The reaction mixture is now poured onto about 500 grams of crushed ice in a 1000 or 2000 ml beaker. Once the ice has melted, the red layer of product is separated, and the water is extracted with about l00 ml of petroleum ether or regular ethyl ether. The ether extract is added to the product, and the combined product is washed first with water, and then with a solution of sodium carbonate in water. The purpose of these washings is to remove HBr from the product. One can be sure that all the acid is removed from the product when some fresh carbonate solution does not fizz in contact with the product.
Once all the acid in the product is removed, the ether must be removed from it. This is important because if the ether were allowed to remain in it, too much pressure would be generated in the next stage inside of the bomb. Also, it would interfere with the formation of a solution between the product and methylamine or ammonia. It is not necessary to distill the product because with a yield of over 90%, the crude product is pure enough to feed into the next stage. To remove the ether from the product, the crude product is poured into a flask, and a vacuum is applied to it. This causes the ether to boil off. Some gentle heating with hot water is quite helpful to this process. The yield of crude product is in the neighborhood of 200 grams.
With the bromo compound in hand, it is time to move onto the next step which gives MDA or MDMA. The bromo compound reacts with ammonia or methylamine to give MDA or MDMA.
To do the reaction, 50 grams of the bromo compound is poured into a beaker, and 200 ml of concentrated ammonium hydroxide (28% NH3) or 40% methylamine is added. Next, isopropyl alcohol is added with stirring until a nice smooth solution is formed. It is not good to add too much alcohol because a more dilute solution reacts slower. Now the mixture is poured into a pipe "bomb." This pipe should be made of stainless steel, and have fine threads on both ends. Stainless steel is preferred because the HBr given off in the reaction will rust regular steel. Both ends of the pipe are securely tightened down. The bottom may even be welded into place. Then the pipe is placed into cooking oil heated to around 130 C. This temperature is maintained for about 3 hours or so, then it is allowed to cool. Once the pipe is merely warm, it is cooled down some more in ice, and the cap unscrewed.
The reaction mixture is poured into a distilling flask, the glass- ware rigged for simple distillation, and the isopropyl alcohol and excess ammonia or methylamine is distilled off. When this is done, the residue inside the flask is made acid with hydrochloric acid. If indicating pH paper is available, a pH of about 3 should be aimed for. This converts the MDA to the hydrochloride which is water soluble. Good strong shaking of the mixture ensures that this conversion is complete. The first stage of the purification is to recover unreacted bromo compound. To do this, 200 to 300 ml of ether is added. After some shaking, the ether layer is separated. It contains close to 20 grams of bromo compound which may be used again in later batches.
Now the acid solution containing the MDA is made strongly basic with lye solution.
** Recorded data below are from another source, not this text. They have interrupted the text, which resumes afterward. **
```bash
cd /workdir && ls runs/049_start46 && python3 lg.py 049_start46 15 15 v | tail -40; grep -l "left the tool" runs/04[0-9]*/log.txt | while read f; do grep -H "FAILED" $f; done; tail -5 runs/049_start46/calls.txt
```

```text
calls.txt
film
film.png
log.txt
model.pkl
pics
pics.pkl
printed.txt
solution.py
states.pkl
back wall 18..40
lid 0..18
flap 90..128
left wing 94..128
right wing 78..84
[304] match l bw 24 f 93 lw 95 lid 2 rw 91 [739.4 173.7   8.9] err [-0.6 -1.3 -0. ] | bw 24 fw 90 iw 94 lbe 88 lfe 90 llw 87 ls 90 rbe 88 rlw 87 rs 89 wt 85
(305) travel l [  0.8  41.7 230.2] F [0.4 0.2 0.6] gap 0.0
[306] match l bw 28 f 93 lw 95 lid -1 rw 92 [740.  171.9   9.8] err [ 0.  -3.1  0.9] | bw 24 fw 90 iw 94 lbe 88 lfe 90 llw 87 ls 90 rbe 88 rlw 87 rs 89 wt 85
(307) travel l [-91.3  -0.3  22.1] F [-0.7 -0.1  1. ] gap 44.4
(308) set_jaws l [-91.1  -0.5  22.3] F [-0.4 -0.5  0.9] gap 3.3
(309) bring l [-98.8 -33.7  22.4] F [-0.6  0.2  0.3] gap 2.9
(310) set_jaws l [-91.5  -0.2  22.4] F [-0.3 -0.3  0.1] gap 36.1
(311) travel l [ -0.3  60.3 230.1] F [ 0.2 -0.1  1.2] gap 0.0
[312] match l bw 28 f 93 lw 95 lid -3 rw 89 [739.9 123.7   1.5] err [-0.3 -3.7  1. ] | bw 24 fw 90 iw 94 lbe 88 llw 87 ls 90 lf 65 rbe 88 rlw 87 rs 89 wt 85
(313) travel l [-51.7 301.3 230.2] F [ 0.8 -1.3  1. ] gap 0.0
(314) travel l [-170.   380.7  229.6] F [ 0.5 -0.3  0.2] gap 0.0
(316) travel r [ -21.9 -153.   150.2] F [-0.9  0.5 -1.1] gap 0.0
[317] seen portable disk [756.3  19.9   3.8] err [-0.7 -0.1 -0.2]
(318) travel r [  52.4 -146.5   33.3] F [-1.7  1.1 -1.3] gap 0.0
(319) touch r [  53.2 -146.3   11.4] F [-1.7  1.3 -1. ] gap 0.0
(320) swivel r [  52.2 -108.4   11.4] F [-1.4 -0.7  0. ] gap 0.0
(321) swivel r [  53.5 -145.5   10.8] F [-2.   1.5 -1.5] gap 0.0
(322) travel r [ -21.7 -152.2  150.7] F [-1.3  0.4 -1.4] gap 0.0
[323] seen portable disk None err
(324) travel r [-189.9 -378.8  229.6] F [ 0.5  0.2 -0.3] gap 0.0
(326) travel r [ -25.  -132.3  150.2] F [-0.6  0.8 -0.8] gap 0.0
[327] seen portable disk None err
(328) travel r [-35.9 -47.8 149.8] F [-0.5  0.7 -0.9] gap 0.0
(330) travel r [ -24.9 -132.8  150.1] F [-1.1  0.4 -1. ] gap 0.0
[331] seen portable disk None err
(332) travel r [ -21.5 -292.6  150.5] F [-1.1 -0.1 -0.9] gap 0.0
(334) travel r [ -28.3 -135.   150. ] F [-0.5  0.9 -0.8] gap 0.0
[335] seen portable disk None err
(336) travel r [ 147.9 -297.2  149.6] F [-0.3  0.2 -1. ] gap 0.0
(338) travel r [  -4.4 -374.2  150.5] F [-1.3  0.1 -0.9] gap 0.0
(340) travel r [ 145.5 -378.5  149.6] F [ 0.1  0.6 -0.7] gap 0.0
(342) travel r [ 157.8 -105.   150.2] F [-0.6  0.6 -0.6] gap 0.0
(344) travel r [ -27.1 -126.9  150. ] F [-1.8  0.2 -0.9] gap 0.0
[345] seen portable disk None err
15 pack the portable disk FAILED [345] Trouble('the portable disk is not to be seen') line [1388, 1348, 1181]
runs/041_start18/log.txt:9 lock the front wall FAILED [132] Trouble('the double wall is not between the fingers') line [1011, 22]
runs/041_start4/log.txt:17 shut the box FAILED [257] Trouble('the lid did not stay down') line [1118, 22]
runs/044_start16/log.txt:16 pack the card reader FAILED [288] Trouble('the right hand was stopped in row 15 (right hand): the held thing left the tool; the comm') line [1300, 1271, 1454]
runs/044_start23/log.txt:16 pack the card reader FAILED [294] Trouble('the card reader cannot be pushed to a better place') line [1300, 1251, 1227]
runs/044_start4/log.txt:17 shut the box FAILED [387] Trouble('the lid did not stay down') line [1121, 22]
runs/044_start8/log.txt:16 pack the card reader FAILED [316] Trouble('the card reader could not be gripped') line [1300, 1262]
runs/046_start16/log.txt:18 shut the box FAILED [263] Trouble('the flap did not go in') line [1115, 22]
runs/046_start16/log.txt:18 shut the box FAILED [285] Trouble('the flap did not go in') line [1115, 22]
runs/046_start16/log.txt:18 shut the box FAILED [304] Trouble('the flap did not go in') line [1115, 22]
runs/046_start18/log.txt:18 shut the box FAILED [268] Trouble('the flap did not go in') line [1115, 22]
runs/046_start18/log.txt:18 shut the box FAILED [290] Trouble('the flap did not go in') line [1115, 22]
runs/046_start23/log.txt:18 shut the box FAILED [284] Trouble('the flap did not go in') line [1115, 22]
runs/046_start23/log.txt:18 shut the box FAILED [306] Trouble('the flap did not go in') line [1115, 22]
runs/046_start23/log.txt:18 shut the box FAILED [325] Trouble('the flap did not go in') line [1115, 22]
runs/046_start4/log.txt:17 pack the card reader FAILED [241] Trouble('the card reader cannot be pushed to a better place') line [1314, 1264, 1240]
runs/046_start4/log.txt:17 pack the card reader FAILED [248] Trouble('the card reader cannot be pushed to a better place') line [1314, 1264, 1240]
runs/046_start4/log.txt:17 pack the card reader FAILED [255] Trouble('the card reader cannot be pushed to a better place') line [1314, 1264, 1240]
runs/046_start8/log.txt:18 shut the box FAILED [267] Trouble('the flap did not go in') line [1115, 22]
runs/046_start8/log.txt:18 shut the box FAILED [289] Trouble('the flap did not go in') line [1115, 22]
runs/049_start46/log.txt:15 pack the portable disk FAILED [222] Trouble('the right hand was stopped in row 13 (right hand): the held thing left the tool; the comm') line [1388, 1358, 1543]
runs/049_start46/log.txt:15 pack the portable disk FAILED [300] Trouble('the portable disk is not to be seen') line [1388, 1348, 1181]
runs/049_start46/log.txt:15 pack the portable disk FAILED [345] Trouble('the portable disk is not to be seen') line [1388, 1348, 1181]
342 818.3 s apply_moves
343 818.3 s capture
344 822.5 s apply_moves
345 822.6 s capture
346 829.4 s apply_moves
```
The mixture is shaken for a few minutes to ensure that the MDA is converted to the free base. Upon sitting for a few minutes, the MDA floats on top of the water as a dark colored oily layer. This layer is separated and placed into a distilling flask. Next, the water layer is extracted with some toluene to get out the remaining MDA free base. The toluene is combined with the free base layer, and the toluene is distilled off. Then a vacuum is applied, and the mixture is fractionally distilled. A good aspirator with cold water will bring the MDA off at a temperature of 150 to 160 C. The free base should be clear to pale yellow, and give a yield of about 20 ml. This free base is made into the crystalline hydrochloride by dissolving it in ether and bubbling dry HCl gas through it.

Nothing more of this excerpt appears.